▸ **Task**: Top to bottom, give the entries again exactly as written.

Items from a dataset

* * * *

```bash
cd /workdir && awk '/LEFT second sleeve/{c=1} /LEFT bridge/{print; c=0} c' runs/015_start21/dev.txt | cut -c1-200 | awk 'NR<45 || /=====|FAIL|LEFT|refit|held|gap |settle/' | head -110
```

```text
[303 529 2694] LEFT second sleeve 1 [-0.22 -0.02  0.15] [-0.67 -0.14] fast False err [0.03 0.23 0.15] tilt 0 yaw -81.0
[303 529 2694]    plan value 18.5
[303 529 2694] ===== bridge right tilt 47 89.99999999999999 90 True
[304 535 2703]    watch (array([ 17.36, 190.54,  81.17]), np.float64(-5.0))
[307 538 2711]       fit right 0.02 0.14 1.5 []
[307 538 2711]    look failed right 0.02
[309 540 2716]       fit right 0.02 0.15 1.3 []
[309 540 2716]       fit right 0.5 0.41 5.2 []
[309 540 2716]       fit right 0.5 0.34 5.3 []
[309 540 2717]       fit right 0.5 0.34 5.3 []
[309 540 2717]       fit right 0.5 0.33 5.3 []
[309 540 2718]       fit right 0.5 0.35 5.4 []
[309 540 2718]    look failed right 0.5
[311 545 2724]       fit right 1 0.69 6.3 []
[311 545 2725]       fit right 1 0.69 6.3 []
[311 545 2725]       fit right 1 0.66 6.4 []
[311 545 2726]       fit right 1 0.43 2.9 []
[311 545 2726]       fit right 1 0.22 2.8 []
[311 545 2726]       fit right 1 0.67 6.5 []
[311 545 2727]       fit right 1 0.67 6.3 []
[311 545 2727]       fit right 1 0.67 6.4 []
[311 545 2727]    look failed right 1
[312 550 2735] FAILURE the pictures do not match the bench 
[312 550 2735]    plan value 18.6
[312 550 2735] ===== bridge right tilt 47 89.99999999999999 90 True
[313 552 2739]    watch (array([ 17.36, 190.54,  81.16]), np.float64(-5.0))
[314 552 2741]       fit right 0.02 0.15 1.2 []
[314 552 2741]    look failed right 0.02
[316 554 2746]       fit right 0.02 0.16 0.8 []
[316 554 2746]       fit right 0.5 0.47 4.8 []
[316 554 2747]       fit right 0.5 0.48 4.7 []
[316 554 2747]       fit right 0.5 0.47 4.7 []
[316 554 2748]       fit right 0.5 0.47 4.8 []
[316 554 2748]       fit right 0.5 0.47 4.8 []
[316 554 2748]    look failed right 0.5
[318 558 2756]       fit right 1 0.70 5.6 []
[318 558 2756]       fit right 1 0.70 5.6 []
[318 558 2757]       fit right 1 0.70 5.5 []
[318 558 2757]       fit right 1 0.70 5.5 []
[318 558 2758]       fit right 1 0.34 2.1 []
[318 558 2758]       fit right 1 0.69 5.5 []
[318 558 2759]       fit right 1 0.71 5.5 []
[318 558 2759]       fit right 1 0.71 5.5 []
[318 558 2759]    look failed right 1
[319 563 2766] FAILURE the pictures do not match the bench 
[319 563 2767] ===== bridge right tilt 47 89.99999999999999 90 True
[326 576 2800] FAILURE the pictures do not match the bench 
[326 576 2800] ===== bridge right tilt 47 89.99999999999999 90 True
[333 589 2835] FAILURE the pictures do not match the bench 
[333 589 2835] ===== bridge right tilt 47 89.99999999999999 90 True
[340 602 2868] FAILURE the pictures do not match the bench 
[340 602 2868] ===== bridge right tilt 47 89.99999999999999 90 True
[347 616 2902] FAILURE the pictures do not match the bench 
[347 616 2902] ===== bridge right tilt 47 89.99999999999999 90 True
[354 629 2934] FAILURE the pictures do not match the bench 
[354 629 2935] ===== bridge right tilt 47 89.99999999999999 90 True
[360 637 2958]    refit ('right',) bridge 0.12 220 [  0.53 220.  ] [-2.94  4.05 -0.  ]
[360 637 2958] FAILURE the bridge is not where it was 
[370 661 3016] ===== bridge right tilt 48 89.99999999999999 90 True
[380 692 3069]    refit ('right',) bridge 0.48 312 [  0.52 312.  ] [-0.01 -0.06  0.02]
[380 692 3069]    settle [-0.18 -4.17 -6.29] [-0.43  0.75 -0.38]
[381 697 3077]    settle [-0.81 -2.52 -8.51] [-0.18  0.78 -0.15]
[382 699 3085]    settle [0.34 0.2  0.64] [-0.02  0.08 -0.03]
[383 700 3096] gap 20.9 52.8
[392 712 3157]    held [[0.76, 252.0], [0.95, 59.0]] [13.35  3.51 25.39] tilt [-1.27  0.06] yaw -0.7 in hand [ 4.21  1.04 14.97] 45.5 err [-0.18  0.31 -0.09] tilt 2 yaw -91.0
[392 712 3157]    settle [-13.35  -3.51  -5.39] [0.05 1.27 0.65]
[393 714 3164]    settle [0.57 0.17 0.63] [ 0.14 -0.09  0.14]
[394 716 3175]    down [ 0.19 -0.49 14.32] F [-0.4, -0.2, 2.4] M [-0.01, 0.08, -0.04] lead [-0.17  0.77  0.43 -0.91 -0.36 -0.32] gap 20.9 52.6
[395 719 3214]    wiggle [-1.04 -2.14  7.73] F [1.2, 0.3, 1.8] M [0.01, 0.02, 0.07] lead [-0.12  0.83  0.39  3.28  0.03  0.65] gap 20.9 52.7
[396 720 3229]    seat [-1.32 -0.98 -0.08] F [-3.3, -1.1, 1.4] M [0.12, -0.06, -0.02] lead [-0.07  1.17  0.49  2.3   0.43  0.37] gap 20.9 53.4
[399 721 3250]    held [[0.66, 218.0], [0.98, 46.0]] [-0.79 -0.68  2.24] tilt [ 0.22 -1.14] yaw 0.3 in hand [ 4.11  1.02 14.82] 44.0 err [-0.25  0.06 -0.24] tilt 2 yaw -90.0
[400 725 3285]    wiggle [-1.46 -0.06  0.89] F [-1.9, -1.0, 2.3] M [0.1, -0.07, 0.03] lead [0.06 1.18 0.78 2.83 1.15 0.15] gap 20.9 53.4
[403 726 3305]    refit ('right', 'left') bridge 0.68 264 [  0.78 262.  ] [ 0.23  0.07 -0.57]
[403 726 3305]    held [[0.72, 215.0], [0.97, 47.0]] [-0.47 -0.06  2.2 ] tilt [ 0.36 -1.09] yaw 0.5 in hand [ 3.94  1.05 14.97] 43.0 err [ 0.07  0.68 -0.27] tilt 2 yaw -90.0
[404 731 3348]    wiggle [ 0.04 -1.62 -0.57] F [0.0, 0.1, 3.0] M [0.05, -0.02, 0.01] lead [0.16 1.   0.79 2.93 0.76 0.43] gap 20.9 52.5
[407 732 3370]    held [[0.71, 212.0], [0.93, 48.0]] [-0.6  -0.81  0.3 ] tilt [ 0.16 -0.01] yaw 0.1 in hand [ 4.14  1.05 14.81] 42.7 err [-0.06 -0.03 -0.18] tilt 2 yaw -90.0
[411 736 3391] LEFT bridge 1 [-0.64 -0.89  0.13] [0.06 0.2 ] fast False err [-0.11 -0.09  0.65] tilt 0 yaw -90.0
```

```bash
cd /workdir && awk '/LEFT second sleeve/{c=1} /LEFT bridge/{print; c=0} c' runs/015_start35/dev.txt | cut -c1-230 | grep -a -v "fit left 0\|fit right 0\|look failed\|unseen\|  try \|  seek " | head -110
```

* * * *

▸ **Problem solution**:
```bash
cd /workdir && awk '/LEFT second sleeve/{c=1} /LEFT bridge/{print; c=0} c' runs/015_start21/dev.txt | cut -c1-200 | awk 'NR<45 || /=====|FAIL|LEFT|refit|held|gap |settle/' | head -110
```

```text
[303 529 2694] LEFT second sleeve 1 [-0.22 -0.02  0.15] [-0.67 -0.14] fast False err [0.03 0.23 0.15] tilt 0 yaw -81.0
[303 529 2694]    plan value 18.5
[303 529 2694] ===== bridge right tilt 47 89.99999999999999 90 True
[304 535 2703]    watch (array([ 17.36, 190.54,  81.17]), np.float64(-5.0))
[307 538 2711]       fit right 0.02 0.14 1.5 []
[307 538 2711]    look failed right 0.02
[309 540 2716]       fit right 0.02 0.15 1.3 []
[309 540 2716]       fit right 0.5 0.41 5.2 []
[309 540 2716]       fit right 0.5 0.34 5.3 []
[309 540 2717]       fit right 0.5 0.34 5.3 []
[309 540 2717]       fit right 0.5 0.33 5.3 []
[309 540 2718]       fit right 0.5 0.35 5.4 []
[309 540 2718]    look failed right 0.5
[311 545 2724]       fit right 1 0.69 6.3 []
[311 545 2725]       fit right 1 0.69 6.3 []
[311 545 2725]       fit right 1 0.66 6.4 []
[311 545 2726]       fit right 1 0.43 2.9 []
[311 545 2726]       fit right 1 0.22 2.8 []
[311 545 2726]       fit right 1 0.67 6.5 []
[311 545 2727]       fit right 1 0.67 6.3 []
[311 545 2727]       fit right 1 0.67 6.4 []
[311 545 2727]    look failed right 1
[312 550 2735] FAILURE the pictures do not match the bench 
[312 550 2735]    plan value 18.6
[312 550 2735] ===== bridge right tilt 47 89.99999999999999 90 True
[313 552 2739]    watch (array([ 17.36, 190.54,  81.16]), np.float64(-5.0))
[314 552 2741]       fit right 0.02 0.15 1.2 []
[314 552 2741]    look failed right 0.02
[316 554 2746]       fit right 0.02 0.16 0.8 []
[316 554 2746]       fit right 0.5 0.47 4.8 []
[316 554 2747]       fit right 0.5 0.48 4.7 []
[316 554 2747]       fit right 0.5 0.47 4.7 []
[316 554 2748]       fit right 0.5 0.47 4.8 []
[316 554 2748]       fit right 0.5 0.47 4.8 []
[316 554 2748]    look failed right 0.5
[318 558 2756]       fit right 1 0.70 5.6 []
[318 558 2756]       fit right 1 0.70 5.6 []
[318 558 2757]       fit right 1 0.70 5.5 []
[318 558 2757]       fit right 1 0.70 5.5 []
[318 558 2758]       fit right 1 0.34 2.1 []
[318 558 2758]       fit right 1 0.69 5.5 []
[318 558 2759]       fit right 1 0.71 5.5 []
[318 558 2759]       fit right 1 0.71 5.5 []
[318 558 2759]    look failed right 1
[319 563 2766] FAILURE the pictures do not match the bench 
[319 563 2767] ===== bridge right tilt 47 89.99999999999999 90 True
[326 576 2800] FAILURE the pictures do not match the bench 
[326 576 2800] ===== bridge right tilt 47 89.99999999999999 90 True
[333 589 2835] FAILURE the pictures do not match the bench 
[333 589 2835] ===== bridge right tilt 47 89.99999999999999 90 True
[340 602 2868] FAILURE the pictures do not match the bench 
[340 602 2868] ===== bridge right tilt 47 89.99999999999999 90 True
[347 616 2902] FAILURE the pictures do not match the bench 
[347 616 2902] ===== bridge right tilt 47 89.99999999999999 90 True
[354 629 2934] FAILURE the pictures do not match the bench 
[354 629 2935] ===== bridge right tilt 47 89.99999999999999 90 True
[360 637 2958]    refit ('right',) bridge 0.12 220 [  0.53 220.  ] [-2.94  4.05 -0.  ]
[360 637 2958] FAILURE the bridge is not where it was 
[370 661 3016] ===== bridge right tilt 48 89.99999999999999 90 True
[380 692 3069]    refit ('right',) bridge 0.48 312 [  0.52 312.  ] [-0.01 -0.06  0.02]
[380 692 3069]    settle [-0.18 -4.17 -6.29] [-0.43  0.75 -0.38]
[381 697 3077]    settle [-0.81 -2.52 -8.51] [-0.18  0.78 -0.15]
[382 699 3085]    settle [0.34 0.2  0.64] [-0.02  0.08 -0.03]
[383 700 3096] gap 20.9 52.8
[392 712 3157]    held [[0.76, 252.0], [0.95, 59.0]] [13.35  3.51 25.39] tilt [-1.27  0.06] yaw -0.7 in hand [ 4.21  1.04 14.97] 45.5 err [-0.18  0.31 -0.09] tilt 2 yaw -91.0
[392 712 3157]    settle [-13.35  -3.51  -5.39] [0.05 1.27 0.65]
[393 714 3164]    settle [0.57 0.17 0.63] [ 0.14 -0.09  0.14]
[394 716 3175]    down [ 0.19 -0.49 14.32] F [-0.4, -0.2, 2.4] M [-0.01, 0.08, -0.04] lead [-0.17  0.77  0.43 -0.91 -0.36 -0.32] gap 20.9 52.6
[395 719 3214]    wiggle [-1.04 -2.14  7.73] F [1.2, 0.3, 1.8] M [0.01, 0.02, 0.07] lead [-0.12  0.83  0.39  3.28  0.03  0.65] gap 20.9 52.7
[396 720 3229]    seat [-1.32 -0.98 -0.08] F [-3.3, -1.1, 1.4] M [0.12, -0.06, -0.02] lead [-0.07  1.17  0.49  2.3   0.43  0.37] gap 20.9 53.4
[399 721 3250]    held [[0.66, 218.0], [0.98, 46.0]] [-0.79 -0.68  2.24] tilt [ 0.22 -1.14] yaw 0.3 in hand [ 4.11  1.02 14.82] 44.0 err [-0.25  0.06 -0.24] tilt 2 yaw -90.0
[400 725 3285]    wiggle [-1.46 -0.06  0.89] F [-1.9, -1.0, 2.3] M [0.1, -0.07, 0.03] lead [0.06 1.18 0.78 2.83 1.15 0.15] gap 20.9 53.4
[403 726 3305]    refit ('right', 'left') bridge 0.68 264 [  0.78 262.  ] [ 0.23  0.07 -0.57]
[403 726 3305]    held [[0.72, 215.0], [0.97, 47.0]] [-0.47 -0.06  2.2 ] tilt [ 0.36 -1.09] yaw 0.5 in hand [ 3.94  1.05 14.97] 43.0 err [ 0.07  0.68 -0.27] tilt 2 yaw -90.0
[404 731 3348]    wiggle [ 0.04 -1.62 -0.57] F [0.0, 0.1, 3.0] M [0.05, -0.02, 0.01] lead [0.16 1.   0.79 2.93 0.76 0.43] gap 20.9 52.5
[407 732 3370]    held [[0.71, 212.0], [0.93, 48.0]] [-0.6  -0.81  0.3 ] tilt [ 0.16 -0.01] yaw 0.1 in hand [ 4.14  1.05 14.81] 42.7 err [-0.06 -0.03 -0.18] tilt 2 yaw -90.0
[411 736 3391] LEFT bridge 1 [-0.64 -0.89  0.13] [0.06 0.2 ] fast False err [-0.11 -0.09  0.65] tilt 0 yaw -90.0
```

```bash
cd /workdir && awk '/LEFT second sleeve/{c=1} /LEFT bridge/{print; c=0} c' runs/015_start35/dev.txt | cut -c1-230 | grep -a -v "fit left 0\|fit right 0\|look failed\|unseen\|  try \|  seek " | head -110
```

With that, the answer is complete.